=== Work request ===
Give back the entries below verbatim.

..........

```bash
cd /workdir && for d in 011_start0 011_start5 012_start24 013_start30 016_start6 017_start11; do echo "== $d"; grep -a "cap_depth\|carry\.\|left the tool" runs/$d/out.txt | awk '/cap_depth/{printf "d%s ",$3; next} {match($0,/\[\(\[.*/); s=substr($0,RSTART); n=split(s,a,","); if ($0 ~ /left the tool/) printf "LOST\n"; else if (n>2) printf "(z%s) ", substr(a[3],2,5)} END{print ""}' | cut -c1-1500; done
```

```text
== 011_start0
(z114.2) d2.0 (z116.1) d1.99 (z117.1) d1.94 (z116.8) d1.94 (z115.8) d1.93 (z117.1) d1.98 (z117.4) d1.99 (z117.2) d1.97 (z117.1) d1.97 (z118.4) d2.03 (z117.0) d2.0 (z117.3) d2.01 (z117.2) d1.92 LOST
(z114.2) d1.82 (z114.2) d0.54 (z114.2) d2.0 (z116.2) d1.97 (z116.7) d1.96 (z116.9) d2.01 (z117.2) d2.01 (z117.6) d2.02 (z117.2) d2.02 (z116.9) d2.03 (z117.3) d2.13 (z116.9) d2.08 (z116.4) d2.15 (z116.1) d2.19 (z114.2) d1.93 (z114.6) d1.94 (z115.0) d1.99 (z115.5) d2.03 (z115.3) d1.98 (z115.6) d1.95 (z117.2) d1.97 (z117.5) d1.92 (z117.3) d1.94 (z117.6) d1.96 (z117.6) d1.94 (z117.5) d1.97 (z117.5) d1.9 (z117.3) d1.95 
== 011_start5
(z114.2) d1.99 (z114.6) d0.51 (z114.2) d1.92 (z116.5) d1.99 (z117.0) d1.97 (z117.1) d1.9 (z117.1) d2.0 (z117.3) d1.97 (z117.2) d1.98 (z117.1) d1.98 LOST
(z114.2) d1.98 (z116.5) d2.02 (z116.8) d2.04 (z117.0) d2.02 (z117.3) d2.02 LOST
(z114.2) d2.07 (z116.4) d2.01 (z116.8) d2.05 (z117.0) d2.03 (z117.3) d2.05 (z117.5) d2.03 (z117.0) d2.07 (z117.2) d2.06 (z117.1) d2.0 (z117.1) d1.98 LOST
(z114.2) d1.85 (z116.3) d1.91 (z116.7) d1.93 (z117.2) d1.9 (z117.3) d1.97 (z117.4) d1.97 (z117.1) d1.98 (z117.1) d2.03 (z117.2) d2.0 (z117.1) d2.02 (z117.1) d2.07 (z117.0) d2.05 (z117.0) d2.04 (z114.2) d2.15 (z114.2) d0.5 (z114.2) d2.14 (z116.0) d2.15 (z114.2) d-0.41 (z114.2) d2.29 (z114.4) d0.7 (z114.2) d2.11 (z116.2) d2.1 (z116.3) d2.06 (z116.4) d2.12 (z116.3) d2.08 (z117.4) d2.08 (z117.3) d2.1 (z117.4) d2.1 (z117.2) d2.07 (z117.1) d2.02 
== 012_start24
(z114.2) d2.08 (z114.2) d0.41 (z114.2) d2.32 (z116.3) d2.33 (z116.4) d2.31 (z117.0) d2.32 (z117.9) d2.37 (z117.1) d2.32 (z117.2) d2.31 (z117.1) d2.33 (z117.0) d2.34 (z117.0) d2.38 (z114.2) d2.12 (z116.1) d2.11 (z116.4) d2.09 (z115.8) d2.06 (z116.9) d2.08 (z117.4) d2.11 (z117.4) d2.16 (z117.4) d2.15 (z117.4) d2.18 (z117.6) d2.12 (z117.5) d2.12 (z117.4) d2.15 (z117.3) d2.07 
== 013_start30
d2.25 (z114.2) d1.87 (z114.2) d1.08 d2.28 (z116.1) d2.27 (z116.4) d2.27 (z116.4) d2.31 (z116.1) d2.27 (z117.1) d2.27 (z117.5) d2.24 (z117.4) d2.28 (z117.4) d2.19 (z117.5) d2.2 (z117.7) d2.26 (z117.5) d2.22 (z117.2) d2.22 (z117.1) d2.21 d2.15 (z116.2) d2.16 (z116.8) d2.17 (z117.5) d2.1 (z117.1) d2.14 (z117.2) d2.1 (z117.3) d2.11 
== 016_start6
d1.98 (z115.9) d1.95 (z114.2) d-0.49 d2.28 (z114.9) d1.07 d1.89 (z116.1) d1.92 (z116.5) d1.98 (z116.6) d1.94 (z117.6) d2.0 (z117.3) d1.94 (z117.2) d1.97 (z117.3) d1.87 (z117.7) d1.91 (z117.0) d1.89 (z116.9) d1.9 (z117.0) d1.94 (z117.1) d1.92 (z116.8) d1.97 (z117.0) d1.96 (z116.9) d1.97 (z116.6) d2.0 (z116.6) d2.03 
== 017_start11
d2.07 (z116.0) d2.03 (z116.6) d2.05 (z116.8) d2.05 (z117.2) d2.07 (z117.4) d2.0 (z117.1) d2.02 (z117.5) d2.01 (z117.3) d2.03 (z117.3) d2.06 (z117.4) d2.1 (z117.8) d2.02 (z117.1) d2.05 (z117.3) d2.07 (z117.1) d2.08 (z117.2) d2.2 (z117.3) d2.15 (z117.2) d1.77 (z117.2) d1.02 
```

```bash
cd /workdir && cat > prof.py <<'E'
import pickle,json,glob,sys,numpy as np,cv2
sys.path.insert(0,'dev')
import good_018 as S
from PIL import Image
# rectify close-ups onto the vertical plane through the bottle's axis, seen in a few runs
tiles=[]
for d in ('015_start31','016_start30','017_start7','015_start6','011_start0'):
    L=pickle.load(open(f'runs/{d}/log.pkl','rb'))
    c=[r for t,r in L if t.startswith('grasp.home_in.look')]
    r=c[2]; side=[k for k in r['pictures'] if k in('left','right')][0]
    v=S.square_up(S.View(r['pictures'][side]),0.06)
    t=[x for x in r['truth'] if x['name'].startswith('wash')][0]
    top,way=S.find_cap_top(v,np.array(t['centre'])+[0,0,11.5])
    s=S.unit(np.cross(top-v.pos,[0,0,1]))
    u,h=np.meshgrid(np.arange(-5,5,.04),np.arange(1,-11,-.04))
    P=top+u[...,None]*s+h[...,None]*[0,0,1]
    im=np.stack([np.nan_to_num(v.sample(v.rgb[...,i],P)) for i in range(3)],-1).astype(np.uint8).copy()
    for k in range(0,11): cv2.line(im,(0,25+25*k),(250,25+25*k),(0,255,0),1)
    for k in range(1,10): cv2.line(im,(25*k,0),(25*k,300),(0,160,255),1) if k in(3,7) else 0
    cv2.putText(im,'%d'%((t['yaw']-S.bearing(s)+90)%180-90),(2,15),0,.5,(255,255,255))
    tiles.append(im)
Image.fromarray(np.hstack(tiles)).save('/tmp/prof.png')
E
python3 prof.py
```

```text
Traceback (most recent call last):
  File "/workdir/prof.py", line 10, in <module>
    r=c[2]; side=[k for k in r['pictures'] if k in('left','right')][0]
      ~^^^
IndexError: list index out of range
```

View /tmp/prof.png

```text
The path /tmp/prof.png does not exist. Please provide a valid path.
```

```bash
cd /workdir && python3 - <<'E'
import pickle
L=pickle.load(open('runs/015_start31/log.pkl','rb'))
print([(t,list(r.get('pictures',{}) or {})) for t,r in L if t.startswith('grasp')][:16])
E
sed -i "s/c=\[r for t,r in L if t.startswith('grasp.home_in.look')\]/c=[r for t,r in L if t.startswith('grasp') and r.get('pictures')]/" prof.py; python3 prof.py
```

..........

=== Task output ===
```bash
cd /workdir && for d in 011_start0 011_start5 012_start24 013_start30 016_start6 017_start11; do echo "== $d"; grep -a "cap_depth\|carry\.\|left the tool" runs/$d/out.txt | awk '/cap_depth/{printf "d%s ",$3; next} {match($0,/\[\(\[.*/); s=substr($0,RSTART); n=split(s,a,","); if ($0 ~ /left the tool/) printf "LOST\n"; else if (n>2) printf "(z%s) ", substr(a[3],2,5)} END{print ""}' | cut -c1-1500; done
```

```text
== 011_start0
(z114.2) d2.0 (z116.1) d1.99 (z117.1) d1.94 (z116.8) d1.94 (z115.8) d1.93 (z117.1) d1.98 (z117.4) d1.99 (z117.2) d1.97 (z117.1) d1.97 (z118.4) d2.03 (z117.0) d2.0 (z117.3) d2.01 (z117.2) d1.92 LOST
(z114.2) d1.82 (z114.2) d0.54 (z114.2) d2.0 (z116.2) d1.97 (z116.7) d1.96 (z116.9) d2.01 (z117.2) d2.01 (z117.6) d2.02 (z117.2) d2.02 (z116.9) d2.03 (z117.3) d2.13 (z116.9) d2.08 (z116.4) d2.15 (z116.1) d2.19 (z114.2) d1.93 (z114.6) d1.94 (z115.0) d1.99 (z115.5) d2.03 (z115.3) d1.98 (z115.6) d1.95 (z117.2) d1.97 (z117.5) d1.92 (z117.3) d1.94 (z117.6) d1.96 (z117.6) d1.94 (z117.5) d1.97 (z117.5) d1.9 (z117.3) d1.95 
== 011_start5
(z114.2) d1.99 (z114.6) d0.51 (z114.2) d1.92 (z116.5) d1.99 (z117.0) d1.97 (z117.1) d1.9 (z117.1) d2.0 (z117.3) d1.97 (z117.2) d1.98 (z117.1) d1.98 LOST
(z114.2) d1.98 (z116.5) d2.02 (z116.8) d2.04 (z117.0) d2.02 (z117.3) d2.02 LOST
(z114.2) d2.07 (z116.4) d2.01 (z116.8) d2.05 (z117.0) d2.03 (z117.3) d2.05 (z117.5) d2.03 (z117.0) d2.07 (z117.2) d2.06 (z117.1) d2.0 (z117.1) d1.98 LOST
(z114.2) d1.85 (z116.3) d1.91 (z116.7) d1.93 (z117.2) d1.9 (z117.3) d1.97 (z117.4) d1.97 (z117.1) d1.98 (z117.1) d2.03 (z117.2) d2.0 (z117.1) d2.02 (z117.1) d2.07 (z117.0) d2.05 (z117.0) d2.04 (z114.2) d2.15 (z114.2) d0.5 (z114.2) d2.14 (z116.0) d2.15 (z114.2) d-0.41 (z114.2) d2.29 (z114.4) d0.7 (z114.2) d2.11 (z116.2) d2.1 (z116.3) d2.06 (z116.4) d2.12 (z116.3) d2.08 (z117.4) d2.08 (z117.3) d2.1 (z117.4) d2.1 (z117.2) d2.07 (z117.1) d2.02 
== 012_start24
(z114.2) d2.08 (z114.2) d0.41 (z114.2) d2.32 (z116.3) d2.33 (z116.4) d2.31 (z117.0) d2.32 (z117.9) d2.37 (z117.1) d2.32 (z117.2) d2.31 (z117.1) d2.33 (z117.0) d2.34 (z117.0) d2.38 (z114.2) d2.12 (z116.1) d2.11 (z116.4) d2.09 (z115.8) d2.06 (z116.9) d2.08 (z117.4) d2.11 (z117.4) d2.16 (z117.4) d2.15 (z117.4) d2.18 (z117.6) d2.12 (z117.5) d2.12 (z117.4) d2.15 (z117.3) d2.07 
== 013_start30
d2.25 (z114.2) d1.87 (z114.2) d1.08 d2.28 (z116.1) d2.27 (z116.4) d2.27 (z116.4) d2.31 (z116.1) d2.27 (z117.1) d2.27 (z117.5) d2.24 (z117.4) d2.28 (z117.4) d2.19 (z117.5) d2.2 (z117.7) d2.26 (z117.5) d2.22 (z117.2) d2.22 (z117.1) d2.21 d2.15 (z116.2) d2.16 (z116.8) d2.17 (z117.5) d2.1 (z117.1) d2.14 (z117.2) d2.1 (z117.3) d2.11 
== 016_start6
d1.98 (z115.9) d1.95 (z114.2) d-0.49 d2.28 (z114.9) d1.07 d1.89 (z116.1) d1.92 (z116.5) d1.98 (z116.6) d1.94 (z117.6) d2.0 (z117.3) d1.94 (z117.2) d1.97 (z117.3) d1.87 (z117.7) d1.91 (z117.0) d1.89 (z116.9) d1.9 (z117.0) d1.94 (z117.1) d1.92 (z116.8) d1.97 (z117.0) d1.96 (z116.9) d1.97 (z116.6) d2.0 (z116.6) d2.03 
== 017_start11
d2.07 (z116.0) d2.03 (z116.6) d2.05 (z116.8) d2.05 (z117.2) d2.07 (z117.4) d2.0 (z117.1) d2.02 (z117.5) d2.01 (z117.3) d2.03 (z117.3) d2.06 (z117.4) d2.1 (z117.8) d2.02 (z117.1) d2.05 (z117.3) d2.07 (z117.1) d2.08 (z117.2) d2.2 (z117.3) d2.15 (z117.2) d1.77 (z117.2) d1.02 
```

```bash
cd /workdir && cat > prof.py <<'E'
import pickle,json,glob,sys,numpy as np,cv2
sys.path.insert(0,'dev')
import good_018 as S
from PIL import Image
# rectify close-ups onto the vertical plane through the bottle's axis, seen in a few runs
tiles=[]
for d in ('015_start31','016_start30','017_start7','015_start6','011_start0'):
    L=pickle.load(open(f'runs/{d}/log.pkl','rb'))
    c=[r for t,r in L if t.startswith('grasp.home_in.look')]
    r=c[2]; side=[k for k in r['pictures'] if k in('left','right')][0]
    v=S.square_up(S.View(r['pictures'][side]),0.06)
    t=[x for x in r['truth'] if x['name'].startswith('wash')][0]
    top,way=S.find_cap_top(v,np.array(t['centre'])+[0,0,11.5])
    s=S.unit(np.cross(top-v.pos,[0,0,1]))
    u,h=np.meshgrid(np.arange(-5,5,.04),np.arange(1,-11,-.04))
    P=top+u[...,None]*s+h[...,None]*[0,0,1]
    im=np.stack([np.nan_to_num(v.sample(v.rgb[...,i],P)) for i in range(3)],-1).astype(np.uint8).copy()
    for k in range(0,11): cv2.line(im,(0,25+25*k),(250,25+25*k),(0,255,0),1)
    for k in range(1,10): cv2.line(im,(25*k,0),(25*k,300),(0,160,255),1) if k in(3,7) else 0
    cv2.putText(im,'%d'%((t['yaw']-S.bearing(s)+90)%180-90),(2,15),0,.5,(255,255,255))
    tiles.append(im)
Image.fromarray(np.hstack(tiles)).save('/tmp/prof.png')
E
python3 prof.py
```

```text
Traceback (most recent call last):
  File "/workdir/prof.py", line 10, in <module>
    r=c[2]; side=[k for k in r['pictures'] if k in('left','right')][0]
      ~^^^
IndexError: list index out of range
```

View /tmp/prof.png

```text
The path /tmp/prof.png does not exist. Please provide a valid path.
```

```bash
cd /workdir && python3 - <<'E'
import pickle
L=pickle.load(open('runs/015_start31/log.pkl','rb'))
print([(t,list(r.get('pictures',{}) or {})) for t,r in L if t.startswith('grasp')][:16])
E
sed -i "s/c=\[r for t,r in L if t.startswith('grasp.home_in.look')\]/c=[r for t,r in L if t.startswith('grasp') and r.get('pictures')]/" prof.py; python3 prof.py
```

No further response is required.